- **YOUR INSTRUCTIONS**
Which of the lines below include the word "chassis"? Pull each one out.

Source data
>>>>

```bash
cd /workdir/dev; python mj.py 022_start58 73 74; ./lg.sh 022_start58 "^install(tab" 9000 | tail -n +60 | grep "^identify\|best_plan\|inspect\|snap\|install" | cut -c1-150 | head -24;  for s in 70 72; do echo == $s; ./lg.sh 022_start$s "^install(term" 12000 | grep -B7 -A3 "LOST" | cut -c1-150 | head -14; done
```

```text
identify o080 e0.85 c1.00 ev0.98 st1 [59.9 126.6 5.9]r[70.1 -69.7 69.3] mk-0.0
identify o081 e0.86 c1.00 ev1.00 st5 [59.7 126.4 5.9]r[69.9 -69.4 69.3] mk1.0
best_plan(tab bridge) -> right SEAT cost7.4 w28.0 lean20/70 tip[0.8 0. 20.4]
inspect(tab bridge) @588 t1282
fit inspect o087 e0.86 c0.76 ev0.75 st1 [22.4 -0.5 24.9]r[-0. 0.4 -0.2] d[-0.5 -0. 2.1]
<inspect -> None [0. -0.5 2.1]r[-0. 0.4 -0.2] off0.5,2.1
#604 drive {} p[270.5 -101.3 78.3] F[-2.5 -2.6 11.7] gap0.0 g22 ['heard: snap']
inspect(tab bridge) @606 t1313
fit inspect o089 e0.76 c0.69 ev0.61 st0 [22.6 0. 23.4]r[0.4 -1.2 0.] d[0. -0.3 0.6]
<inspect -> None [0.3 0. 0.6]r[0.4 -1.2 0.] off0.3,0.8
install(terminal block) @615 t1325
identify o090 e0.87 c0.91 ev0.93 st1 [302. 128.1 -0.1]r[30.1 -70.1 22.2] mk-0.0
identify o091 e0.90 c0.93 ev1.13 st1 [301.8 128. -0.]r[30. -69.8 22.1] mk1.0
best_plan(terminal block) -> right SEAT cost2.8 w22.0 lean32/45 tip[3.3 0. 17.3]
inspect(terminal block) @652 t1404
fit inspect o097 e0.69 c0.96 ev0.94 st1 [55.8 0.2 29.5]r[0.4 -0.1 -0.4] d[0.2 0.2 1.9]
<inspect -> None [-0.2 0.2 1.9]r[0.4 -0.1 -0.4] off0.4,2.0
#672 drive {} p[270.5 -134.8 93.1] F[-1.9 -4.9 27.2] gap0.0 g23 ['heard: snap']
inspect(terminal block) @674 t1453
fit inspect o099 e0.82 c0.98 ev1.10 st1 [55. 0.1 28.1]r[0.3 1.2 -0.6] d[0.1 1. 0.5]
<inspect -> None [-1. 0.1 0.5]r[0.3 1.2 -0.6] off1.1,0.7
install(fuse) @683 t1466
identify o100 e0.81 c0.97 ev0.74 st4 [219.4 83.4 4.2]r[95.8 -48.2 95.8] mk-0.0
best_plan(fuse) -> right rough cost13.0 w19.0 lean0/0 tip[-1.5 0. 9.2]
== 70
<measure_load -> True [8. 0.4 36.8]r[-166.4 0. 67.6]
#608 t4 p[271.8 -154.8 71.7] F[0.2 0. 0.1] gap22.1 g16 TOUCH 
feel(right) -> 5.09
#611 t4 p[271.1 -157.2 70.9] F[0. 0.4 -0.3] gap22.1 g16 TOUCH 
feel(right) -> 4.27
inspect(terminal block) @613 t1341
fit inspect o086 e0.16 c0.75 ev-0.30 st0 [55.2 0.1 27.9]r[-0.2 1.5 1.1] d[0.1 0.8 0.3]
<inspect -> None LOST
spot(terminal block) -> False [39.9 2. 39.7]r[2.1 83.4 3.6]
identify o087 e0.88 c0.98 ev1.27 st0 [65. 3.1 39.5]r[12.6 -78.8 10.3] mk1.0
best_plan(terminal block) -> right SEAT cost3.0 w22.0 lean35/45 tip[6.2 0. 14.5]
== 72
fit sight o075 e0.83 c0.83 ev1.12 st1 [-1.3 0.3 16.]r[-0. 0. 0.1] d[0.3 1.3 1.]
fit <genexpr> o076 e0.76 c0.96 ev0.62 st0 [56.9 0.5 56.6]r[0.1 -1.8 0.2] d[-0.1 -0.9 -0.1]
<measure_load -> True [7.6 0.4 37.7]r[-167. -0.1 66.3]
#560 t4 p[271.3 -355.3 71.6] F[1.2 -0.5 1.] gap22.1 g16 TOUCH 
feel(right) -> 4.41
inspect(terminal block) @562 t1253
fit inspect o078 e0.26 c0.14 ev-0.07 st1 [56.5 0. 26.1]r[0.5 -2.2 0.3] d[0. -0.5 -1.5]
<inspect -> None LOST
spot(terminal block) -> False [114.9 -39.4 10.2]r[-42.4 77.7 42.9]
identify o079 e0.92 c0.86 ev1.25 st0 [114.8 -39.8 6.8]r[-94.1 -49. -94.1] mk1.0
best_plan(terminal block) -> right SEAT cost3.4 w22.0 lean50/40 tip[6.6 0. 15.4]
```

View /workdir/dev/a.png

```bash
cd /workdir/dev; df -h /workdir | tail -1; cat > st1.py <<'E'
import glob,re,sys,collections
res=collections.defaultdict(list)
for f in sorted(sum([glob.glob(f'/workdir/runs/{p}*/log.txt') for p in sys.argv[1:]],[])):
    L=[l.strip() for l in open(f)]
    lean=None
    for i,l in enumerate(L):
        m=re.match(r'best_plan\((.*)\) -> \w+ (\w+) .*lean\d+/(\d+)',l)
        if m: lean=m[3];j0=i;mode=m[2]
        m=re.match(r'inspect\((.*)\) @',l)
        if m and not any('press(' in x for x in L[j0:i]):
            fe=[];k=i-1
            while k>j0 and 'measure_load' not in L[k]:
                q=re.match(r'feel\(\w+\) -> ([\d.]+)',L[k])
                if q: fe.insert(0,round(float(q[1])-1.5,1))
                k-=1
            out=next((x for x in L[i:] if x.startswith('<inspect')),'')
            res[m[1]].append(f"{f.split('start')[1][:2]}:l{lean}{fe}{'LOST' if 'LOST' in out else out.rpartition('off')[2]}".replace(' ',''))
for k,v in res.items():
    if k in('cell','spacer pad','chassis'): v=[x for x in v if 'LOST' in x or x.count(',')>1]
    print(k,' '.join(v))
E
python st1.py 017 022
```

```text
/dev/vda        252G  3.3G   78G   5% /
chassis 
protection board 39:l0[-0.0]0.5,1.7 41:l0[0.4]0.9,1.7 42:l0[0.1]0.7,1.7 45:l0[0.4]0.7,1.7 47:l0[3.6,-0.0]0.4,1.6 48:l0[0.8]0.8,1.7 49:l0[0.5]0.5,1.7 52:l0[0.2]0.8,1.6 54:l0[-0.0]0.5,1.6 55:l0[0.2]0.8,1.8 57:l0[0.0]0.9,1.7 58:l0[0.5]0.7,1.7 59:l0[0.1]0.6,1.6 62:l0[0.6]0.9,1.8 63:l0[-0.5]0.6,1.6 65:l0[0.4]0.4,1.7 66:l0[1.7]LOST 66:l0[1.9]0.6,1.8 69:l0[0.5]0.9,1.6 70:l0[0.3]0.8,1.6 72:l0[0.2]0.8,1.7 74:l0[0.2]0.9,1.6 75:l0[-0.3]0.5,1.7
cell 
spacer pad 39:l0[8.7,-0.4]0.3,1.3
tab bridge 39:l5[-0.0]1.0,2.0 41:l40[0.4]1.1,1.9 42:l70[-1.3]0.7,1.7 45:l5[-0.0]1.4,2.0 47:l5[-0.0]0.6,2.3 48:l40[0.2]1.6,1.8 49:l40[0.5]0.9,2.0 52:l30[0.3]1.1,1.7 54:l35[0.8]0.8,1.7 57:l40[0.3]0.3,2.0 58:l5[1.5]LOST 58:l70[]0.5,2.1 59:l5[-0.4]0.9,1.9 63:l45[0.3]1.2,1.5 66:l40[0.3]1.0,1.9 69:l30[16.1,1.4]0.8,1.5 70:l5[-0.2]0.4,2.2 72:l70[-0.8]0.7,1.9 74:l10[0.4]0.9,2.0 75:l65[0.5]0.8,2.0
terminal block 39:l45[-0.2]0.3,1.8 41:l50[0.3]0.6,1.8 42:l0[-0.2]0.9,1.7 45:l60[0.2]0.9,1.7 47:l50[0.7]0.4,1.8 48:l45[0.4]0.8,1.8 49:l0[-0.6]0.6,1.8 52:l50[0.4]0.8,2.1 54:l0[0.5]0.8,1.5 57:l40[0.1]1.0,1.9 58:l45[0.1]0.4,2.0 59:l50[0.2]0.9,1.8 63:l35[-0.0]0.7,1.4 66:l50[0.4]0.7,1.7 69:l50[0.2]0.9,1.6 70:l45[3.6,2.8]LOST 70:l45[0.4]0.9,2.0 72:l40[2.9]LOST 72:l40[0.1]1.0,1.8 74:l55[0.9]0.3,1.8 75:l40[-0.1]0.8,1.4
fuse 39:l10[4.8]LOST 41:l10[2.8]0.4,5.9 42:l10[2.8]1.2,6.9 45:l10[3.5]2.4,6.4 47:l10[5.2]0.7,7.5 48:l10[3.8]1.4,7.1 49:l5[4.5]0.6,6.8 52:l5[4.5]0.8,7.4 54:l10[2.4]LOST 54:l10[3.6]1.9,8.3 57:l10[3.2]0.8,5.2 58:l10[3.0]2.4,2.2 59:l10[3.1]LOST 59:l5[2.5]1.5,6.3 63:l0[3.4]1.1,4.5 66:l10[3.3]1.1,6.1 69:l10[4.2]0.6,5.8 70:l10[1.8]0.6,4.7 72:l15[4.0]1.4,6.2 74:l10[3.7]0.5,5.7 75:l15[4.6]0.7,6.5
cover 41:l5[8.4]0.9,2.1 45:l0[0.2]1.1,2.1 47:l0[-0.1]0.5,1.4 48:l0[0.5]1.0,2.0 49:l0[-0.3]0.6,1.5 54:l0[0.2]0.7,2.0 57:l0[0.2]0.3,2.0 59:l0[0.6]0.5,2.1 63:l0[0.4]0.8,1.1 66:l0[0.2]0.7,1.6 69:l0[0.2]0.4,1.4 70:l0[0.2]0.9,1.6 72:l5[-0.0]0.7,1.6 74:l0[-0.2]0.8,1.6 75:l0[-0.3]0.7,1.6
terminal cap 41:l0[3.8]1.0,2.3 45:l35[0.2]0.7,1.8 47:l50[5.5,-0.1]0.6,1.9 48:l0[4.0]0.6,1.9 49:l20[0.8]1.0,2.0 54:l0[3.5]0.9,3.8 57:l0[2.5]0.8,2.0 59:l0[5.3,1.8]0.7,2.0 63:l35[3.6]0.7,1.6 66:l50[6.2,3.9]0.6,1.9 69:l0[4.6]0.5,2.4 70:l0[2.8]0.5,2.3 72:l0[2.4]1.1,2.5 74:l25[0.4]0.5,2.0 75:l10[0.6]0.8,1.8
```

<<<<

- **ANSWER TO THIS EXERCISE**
    if k in('cell','spacer pad','chassis'): v=[x for x in v if 'LOST' in x or x.count(',')>1]
chassis 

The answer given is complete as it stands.